Me connaissant, je ne me vois sincèrement pas regarder mes collègues se dépatouiller et ne pas lever le petit doigt, ce serait comme regarder une vieille essayer de soulever un pack d’eau pour le mettre dans son chariot sans aider. L’année prochaine, j’en serai à mon cinquième chef d’établissement. Je ne dis pas que les choses se passeront de la même façon, mais après quinze ans de métier, des personnages différents, j’ai toujours trouvé des gens qui m’ont laissé faire, qui m’ont donné leur confiance sans me poser de questions.
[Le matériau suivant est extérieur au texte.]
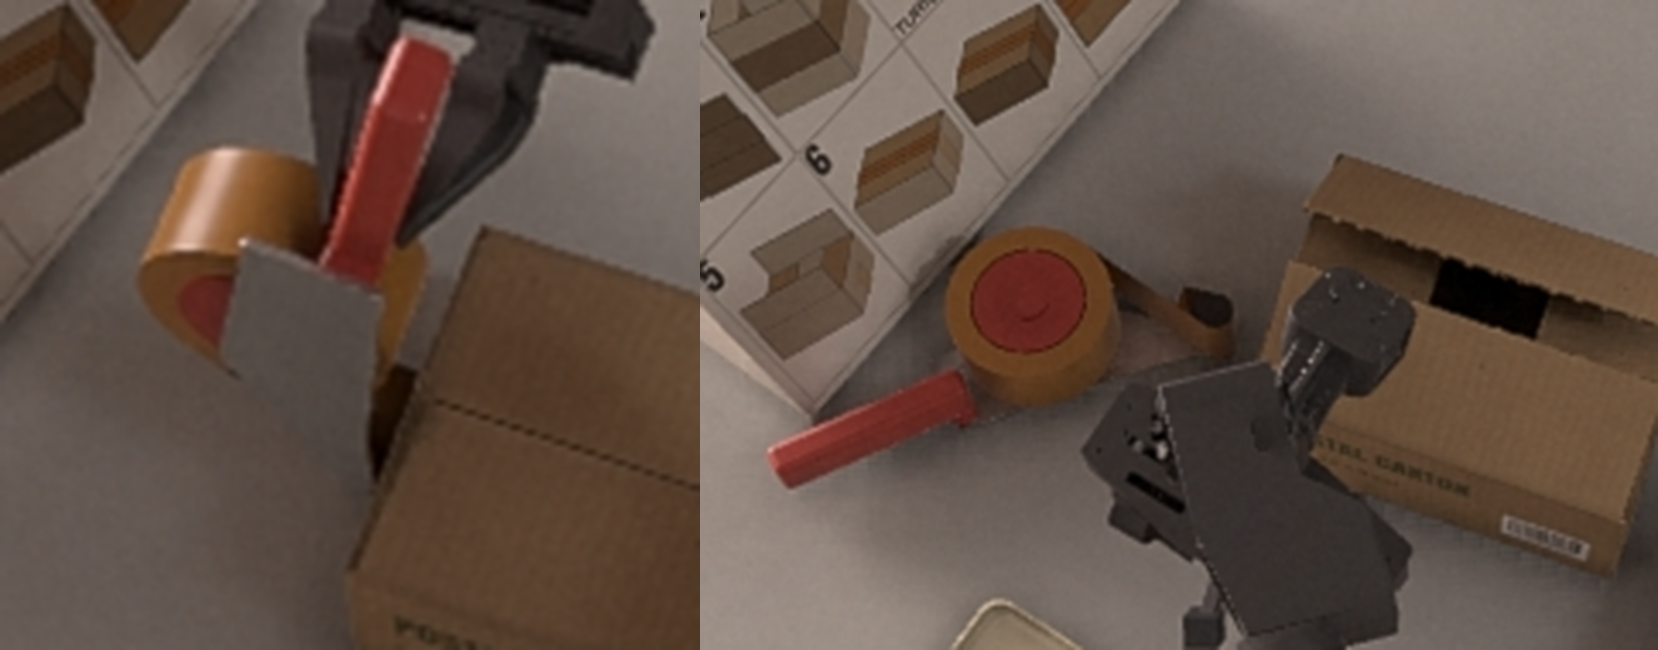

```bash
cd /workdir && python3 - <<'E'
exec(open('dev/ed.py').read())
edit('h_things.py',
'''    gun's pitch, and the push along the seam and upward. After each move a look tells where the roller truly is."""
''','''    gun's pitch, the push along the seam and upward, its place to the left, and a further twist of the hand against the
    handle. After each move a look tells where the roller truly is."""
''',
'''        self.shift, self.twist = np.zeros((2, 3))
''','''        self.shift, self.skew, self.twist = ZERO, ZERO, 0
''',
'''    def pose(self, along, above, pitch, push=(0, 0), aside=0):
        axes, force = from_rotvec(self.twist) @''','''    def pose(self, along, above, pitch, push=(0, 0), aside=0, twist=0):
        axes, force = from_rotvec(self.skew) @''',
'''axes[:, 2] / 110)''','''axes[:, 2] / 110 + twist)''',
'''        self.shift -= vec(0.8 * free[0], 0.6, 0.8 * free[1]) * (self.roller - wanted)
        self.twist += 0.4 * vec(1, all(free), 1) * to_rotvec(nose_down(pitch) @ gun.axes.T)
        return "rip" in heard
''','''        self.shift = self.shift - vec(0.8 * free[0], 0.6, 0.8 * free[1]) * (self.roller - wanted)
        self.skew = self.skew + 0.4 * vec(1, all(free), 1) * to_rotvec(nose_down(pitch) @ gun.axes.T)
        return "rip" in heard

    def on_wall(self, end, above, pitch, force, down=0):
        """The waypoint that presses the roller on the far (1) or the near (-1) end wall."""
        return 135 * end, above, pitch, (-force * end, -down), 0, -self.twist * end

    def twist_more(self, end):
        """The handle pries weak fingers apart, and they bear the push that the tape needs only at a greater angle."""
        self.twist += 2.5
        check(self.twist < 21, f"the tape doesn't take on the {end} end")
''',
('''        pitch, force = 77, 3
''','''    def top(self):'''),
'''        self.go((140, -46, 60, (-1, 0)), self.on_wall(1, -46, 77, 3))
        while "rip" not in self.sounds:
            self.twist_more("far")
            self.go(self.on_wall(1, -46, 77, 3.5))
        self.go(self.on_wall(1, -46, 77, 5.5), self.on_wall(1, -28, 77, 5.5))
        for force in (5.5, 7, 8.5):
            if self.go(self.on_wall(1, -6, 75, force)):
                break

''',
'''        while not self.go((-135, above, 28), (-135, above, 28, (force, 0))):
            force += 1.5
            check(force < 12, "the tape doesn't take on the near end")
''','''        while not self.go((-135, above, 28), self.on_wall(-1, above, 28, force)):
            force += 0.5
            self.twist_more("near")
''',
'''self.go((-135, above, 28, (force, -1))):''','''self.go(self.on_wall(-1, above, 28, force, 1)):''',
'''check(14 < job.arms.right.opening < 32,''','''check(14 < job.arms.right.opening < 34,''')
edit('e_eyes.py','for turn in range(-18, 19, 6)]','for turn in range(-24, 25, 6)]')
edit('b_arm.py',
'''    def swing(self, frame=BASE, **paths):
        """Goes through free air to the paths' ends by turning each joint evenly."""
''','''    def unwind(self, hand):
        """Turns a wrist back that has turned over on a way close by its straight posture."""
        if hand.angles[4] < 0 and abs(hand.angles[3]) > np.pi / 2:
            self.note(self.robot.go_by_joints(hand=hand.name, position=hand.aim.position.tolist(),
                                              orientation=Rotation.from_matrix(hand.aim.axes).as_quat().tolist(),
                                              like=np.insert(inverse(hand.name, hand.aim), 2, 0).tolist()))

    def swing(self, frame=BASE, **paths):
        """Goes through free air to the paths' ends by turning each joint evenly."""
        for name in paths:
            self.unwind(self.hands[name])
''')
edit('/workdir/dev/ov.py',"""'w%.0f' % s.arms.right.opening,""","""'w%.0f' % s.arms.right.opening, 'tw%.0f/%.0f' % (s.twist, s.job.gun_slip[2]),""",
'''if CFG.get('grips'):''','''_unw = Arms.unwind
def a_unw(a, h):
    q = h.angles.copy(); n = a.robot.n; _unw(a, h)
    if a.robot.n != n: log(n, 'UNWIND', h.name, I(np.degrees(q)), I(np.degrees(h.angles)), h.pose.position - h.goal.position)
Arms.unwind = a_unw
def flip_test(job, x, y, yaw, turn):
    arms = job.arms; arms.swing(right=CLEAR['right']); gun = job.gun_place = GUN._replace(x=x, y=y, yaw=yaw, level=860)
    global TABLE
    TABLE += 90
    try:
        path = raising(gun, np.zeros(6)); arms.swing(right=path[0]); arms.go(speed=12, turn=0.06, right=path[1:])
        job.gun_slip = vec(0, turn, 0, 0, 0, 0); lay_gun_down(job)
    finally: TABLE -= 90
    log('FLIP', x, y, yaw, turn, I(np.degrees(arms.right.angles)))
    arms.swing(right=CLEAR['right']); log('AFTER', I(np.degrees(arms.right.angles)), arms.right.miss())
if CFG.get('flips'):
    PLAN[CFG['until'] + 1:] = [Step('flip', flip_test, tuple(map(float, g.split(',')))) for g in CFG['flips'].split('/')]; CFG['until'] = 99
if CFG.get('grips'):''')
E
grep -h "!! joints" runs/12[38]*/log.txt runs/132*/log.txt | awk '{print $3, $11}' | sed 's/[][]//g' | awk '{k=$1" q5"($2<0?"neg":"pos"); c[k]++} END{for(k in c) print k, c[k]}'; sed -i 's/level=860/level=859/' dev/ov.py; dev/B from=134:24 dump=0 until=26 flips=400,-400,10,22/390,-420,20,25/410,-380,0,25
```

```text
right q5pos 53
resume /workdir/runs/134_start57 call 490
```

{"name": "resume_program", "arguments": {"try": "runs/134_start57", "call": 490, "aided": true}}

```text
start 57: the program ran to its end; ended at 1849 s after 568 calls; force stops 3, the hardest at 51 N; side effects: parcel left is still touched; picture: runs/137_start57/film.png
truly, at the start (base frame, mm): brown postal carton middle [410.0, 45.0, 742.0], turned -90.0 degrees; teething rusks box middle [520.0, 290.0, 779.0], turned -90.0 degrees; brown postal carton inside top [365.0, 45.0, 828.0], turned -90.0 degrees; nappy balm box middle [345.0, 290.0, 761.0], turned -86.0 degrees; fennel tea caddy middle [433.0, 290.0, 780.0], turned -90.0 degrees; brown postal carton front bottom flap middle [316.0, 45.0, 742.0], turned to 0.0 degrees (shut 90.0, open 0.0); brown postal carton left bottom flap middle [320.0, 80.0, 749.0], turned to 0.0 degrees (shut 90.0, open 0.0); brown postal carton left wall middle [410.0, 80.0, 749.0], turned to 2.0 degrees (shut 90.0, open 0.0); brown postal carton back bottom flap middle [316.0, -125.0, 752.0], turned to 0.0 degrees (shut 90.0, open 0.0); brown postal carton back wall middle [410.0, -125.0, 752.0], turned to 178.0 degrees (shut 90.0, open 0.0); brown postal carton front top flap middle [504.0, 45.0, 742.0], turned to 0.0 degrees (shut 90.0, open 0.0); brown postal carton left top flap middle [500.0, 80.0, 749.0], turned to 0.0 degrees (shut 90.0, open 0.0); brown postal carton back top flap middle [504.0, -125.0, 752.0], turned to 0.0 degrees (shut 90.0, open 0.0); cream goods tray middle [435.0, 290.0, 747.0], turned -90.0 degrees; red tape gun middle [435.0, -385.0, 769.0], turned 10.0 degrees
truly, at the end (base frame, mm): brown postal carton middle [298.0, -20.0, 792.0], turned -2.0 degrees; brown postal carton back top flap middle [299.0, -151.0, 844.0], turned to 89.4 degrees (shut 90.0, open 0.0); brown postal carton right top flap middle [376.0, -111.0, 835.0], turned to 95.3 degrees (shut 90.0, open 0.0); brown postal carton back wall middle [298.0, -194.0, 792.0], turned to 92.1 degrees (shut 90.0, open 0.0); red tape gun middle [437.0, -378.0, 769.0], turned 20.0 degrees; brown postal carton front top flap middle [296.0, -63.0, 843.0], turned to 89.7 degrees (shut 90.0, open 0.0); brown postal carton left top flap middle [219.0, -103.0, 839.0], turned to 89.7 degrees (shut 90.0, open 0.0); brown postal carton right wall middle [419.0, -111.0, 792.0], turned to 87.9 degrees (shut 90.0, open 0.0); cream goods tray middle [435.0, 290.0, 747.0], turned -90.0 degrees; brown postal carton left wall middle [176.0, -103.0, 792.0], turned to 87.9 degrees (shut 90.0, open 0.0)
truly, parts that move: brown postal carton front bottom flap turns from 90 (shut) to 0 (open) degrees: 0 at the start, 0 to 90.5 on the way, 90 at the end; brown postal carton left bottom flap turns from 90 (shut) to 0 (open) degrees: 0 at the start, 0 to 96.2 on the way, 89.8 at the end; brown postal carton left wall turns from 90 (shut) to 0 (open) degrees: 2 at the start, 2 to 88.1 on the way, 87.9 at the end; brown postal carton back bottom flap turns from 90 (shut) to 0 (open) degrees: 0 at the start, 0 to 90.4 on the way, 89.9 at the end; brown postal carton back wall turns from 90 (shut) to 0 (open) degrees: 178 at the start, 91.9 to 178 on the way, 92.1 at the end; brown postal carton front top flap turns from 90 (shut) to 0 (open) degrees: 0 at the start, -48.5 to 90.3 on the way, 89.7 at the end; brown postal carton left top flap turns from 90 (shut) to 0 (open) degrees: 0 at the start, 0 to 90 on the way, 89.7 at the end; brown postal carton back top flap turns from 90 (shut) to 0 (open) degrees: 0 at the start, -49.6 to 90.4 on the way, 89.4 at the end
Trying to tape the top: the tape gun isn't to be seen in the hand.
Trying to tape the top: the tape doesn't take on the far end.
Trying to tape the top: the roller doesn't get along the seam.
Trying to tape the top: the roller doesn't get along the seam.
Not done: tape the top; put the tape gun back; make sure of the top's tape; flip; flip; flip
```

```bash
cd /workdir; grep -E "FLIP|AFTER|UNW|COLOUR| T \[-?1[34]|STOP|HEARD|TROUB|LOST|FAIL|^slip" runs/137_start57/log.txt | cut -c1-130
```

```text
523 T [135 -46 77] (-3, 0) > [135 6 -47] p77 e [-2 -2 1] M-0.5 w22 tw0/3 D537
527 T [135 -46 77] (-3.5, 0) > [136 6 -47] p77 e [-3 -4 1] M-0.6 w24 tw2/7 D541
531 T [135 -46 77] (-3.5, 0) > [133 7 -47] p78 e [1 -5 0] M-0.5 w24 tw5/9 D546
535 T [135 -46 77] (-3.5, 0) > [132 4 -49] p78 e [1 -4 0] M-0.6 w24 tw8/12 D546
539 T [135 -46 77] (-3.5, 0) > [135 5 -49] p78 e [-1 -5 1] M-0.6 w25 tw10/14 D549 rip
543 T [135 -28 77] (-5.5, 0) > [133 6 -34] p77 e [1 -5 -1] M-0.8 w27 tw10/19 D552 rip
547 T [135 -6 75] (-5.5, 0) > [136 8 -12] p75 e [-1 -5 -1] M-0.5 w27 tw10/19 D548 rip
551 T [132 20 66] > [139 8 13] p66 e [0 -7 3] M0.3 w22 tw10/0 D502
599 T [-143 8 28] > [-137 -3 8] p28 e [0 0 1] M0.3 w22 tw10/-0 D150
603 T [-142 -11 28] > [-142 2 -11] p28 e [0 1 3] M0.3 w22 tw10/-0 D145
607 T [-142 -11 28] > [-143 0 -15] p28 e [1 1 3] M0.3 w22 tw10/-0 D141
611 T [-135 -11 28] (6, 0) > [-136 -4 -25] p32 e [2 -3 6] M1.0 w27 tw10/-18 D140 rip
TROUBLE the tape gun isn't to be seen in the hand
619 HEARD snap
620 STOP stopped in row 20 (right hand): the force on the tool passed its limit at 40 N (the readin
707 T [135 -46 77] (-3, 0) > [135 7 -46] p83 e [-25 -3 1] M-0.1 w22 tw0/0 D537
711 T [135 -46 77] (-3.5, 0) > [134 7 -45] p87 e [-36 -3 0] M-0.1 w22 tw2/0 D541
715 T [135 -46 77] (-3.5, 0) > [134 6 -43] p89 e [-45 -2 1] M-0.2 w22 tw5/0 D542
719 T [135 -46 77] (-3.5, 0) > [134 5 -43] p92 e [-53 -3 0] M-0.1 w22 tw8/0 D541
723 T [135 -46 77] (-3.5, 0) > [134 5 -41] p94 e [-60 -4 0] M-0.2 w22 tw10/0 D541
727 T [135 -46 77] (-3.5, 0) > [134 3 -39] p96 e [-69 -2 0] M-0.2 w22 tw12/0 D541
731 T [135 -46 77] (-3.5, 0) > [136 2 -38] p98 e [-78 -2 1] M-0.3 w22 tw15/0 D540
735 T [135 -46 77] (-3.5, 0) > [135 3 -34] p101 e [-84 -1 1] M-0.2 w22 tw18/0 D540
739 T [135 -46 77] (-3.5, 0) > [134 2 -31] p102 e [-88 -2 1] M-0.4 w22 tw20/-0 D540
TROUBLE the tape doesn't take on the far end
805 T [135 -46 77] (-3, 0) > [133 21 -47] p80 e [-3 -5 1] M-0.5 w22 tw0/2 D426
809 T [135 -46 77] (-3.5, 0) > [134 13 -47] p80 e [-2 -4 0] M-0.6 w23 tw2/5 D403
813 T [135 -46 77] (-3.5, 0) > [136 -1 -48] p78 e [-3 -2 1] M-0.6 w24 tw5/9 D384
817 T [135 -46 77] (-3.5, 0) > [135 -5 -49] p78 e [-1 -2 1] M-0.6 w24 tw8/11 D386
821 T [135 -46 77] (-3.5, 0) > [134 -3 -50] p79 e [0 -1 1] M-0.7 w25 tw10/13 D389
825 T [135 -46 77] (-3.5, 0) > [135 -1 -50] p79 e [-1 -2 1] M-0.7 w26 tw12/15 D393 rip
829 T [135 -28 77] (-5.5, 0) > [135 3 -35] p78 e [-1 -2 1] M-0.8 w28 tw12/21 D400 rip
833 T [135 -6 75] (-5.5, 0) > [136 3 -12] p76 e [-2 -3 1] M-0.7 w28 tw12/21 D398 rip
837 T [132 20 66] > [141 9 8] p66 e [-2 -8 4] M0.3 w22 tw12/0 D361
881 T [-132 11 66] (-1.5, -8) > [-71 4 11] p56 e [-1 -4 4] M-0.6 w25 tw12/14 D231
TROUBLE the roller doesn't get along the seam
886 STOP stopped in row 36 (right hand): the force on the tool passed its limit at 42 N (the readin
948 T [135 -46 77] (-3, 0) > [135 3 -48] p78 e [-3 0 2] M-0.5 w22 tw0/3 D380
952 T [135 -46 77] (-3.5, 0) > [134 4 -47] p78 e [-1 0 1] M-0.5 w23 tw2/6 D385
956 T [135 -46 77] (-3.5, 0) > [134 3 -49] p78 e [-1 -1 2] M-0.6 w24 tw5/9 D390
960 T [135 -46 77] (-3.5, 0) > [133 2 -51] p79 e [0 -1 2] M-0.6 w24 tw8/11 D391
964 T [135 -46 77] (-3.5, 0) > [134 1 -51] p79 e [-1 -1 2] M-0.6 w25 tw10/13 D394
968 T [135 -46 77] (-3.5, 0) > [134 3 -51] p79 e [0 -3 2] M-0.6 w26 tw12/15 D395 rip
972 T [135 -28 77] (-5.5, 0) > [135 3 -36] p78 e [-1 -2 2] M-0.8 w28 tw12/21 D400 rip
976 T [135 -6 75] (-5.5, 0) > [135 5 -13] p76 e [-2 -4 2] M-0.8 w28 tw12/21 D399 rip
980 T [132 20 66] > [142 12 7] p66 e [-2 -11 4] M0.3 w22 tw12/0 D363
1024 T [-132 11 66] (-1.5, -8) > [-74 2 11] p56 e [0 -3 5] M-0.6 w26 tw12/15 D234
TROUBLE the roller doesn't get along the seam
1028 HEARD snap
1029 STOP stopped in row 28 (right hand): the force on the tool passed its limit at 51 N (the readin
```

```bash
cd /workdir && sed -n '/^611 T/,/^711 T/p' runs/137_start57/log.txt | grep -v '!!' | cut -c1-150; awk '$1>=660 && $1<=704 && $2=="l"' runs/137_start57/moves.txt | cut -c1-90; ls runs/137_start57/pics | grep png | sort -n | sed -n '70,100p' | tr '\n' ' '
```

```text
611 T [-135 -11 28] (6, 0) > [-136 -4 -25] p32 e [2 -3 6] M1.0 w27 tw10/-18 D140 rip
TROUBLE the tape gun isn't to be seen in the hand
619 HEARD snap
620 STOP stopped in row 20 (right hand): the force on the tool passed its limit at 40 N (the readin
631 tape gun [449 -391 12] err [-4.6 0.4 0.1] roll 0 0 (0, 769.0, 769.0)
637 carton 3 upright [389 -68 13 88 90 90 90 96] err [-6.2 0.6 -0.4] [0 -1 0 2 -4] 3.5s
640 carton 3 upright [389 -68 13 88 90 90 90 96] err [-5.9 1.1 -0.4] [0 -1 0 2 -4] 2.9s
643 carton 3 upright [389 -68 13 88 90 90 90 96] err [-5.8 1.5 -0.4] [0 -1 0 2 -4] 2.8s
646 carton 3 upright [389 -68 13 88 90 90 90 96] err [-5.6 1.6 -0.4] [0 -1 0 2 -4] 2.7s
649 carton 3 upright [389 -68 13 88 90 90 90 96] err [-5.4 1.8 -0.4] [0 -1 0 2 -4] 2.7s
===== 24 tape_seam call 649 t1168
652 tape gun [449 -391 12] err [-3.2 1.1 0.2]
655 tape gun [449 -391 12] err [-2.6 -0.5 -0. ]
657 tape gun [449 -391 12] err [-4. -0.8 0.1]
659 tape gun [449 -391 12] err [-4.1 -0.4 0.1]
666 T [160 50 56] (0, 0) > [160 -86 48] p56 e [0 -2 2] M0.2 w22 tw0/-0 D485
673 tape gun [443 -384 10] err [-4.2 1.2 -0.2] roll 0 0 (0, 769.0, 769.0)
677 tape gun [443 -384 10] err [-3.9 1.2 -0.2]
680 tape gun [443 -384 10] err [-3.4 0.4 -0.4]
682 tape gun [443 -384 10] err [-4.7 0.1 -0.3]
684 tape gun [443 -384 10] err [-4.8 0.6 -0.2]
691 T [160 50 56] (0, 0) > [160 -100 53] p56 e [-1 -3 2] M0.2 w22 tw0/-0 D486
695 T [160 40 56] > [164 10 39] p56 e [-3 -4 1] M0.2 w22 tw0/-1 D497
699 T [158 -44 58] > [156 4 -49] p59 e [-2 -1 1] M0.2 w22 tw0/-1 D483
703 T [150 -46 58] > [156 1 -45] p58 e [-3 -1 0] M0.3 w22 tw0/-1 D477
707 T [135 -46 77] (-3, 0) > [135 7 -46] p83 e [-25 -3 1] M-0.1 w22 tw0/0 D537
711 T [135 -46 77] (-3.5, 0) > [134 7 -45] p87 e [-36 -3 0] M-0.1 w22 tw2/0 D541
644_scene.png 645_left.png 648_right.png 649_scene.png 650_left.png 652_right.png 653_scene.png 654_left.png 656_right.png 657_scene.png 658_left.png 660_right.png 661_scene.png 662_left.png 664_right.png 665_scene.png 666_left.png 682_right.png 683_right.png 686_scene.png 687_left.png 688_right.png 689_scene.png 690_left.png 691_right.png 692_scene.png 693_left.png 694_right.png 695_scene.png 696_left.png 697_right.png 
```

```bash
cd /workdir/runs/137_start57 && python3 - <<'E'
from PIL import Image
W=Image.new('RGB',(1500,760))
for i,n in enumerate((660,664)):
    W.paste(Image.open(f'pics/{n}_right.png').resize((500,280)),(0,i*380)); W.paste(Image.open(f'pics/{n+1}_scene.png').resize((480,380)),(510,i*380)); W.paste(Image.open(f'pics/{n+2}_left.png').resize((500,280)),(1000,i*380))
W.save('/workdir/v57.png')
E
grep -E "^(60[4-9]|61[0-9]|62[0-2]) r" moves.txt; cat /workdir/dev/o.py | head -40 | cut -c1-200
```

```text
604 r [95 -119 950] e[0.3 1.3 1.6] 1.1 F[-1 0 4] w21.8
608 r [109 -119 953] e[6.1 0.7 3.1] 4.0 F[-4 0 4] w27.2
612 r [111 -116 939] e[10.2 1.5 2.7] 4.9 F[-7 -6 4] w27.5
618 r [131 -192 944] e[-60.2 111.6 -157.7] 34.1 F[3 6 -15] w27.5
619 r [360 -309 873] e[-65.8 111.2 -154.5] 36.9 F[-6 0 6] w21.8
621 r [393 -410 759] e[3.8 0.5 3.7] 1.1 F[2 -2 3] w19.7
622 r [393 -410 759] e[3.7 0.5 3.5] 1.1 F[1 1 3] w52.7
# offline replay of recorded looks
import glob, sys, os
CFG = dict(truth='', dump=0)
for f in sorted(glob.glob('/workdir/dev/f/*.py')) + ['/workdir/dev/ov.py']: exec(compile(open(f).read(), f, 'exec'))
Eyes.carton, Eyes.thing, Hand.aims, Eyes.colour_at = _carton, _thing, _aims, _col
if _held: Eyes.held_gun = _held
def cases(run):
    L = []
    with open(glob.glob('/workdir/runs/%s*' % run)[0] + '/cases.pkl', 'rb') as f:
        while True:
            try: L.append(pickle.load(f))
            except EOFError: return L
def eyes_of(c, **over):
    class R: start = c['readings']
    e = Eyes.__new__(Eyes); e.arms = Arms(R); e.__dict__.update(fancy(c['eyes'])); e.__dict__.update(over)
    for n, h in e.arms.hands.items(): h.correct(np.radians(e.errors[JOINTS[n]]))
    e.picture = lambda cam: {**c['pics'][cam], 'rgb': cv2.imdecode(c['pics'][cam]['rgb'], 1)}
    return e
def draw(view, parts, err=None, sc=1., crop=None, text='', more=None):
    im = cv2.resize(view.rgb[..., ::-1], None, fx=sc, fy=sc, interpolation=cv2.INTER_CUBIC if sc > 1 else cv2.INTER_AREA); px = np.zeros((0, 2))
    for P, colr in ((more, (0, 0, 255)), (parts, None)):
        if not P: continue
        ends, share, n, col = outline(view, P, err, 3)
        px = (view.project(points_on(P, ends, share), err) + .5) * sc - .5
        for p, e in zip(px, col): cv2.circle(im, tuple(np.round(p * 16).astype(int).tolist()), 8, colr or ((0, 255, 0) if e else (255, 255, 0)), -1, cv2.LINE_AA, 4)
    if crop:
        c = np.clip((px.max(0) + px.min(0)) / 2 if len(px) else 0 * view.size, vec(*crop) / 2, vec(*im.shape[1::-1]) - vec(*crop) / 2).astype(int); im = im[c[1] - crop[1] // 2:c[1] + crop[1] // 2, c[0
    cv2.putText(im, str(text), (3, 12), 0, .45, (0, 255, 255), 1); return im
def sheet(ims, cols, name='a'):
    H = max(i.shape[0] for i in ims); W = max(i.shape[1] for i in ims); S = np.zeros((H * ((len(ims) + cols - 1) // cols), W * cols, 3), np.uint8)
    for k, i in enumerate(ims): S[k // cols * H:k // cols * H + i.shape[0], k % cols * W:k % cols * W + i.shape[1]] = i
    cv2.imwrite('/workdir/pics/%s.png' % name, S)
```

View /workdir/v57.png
C’est certainement la seule condition qui me ferait tout arrêter, ça et le manque de modération de mes collègues. Il se trouve qu’à chaque fois que j’ai haussé le ton et que j’ai dit que j’allais planter tout le monde, les gens ont toujours fait des efforts. Il est dommage qu’il faille toujours tomber dans la menace pour arriver à un résultat. Il en est malheureusement de la nature humaine, les gens n’ont conscience de ce qu’ils avaient, que lorsqu’ils l’ont perdu.

(1) Nous sommes mauvais pour certains usages informatiques, nous sommes par contre très bons dans la démarche de projet, la comparaison avec l’éducation nationale pour l’oral du DNB me permet de certifier qu’on a fait un très bon travail, et j’aurai même tendance à dire qu’on a fait le travail. Dans de nombreux collèges, l’oral s’est transformé en oral de stage, ce n’est pas ce qui était demandé. Comme ces collèges découvrent la démarche de projet pour la plupart, les EPI sont de fausses pluridisciplinarités, ils ont donc plus ou moins imposé le choix du rapport de stage pour éviter de se casser la tête. Ce retard informatique est inhérent tout de même à l’agricole, au moment où j’écris ces lignes nos établissements n’ont pas été intégrés dans le LSU.

(2) mon chef d’établissement et moi, une photo spontanée. Je ne peux que vous inviter à regarder Black Snake Moan qui pour ma part reste un des meilleurs films que j’ai vu. C’est l’histoire de Christina Ricci, une addict au sexe et à la drogue, qui après avoir été violentée finit chez Samuel L. Jackson, un vieil homme aigri qui l’enchaîne chez elle pour lui faire retrouver le bon chemin, celui de Dieu. Tous les acteurs sont excellents dont Justin Timberlake le malheureux fiancé, qui restera jusqu’à la fin des temps et de loin, le meilleur des Justin.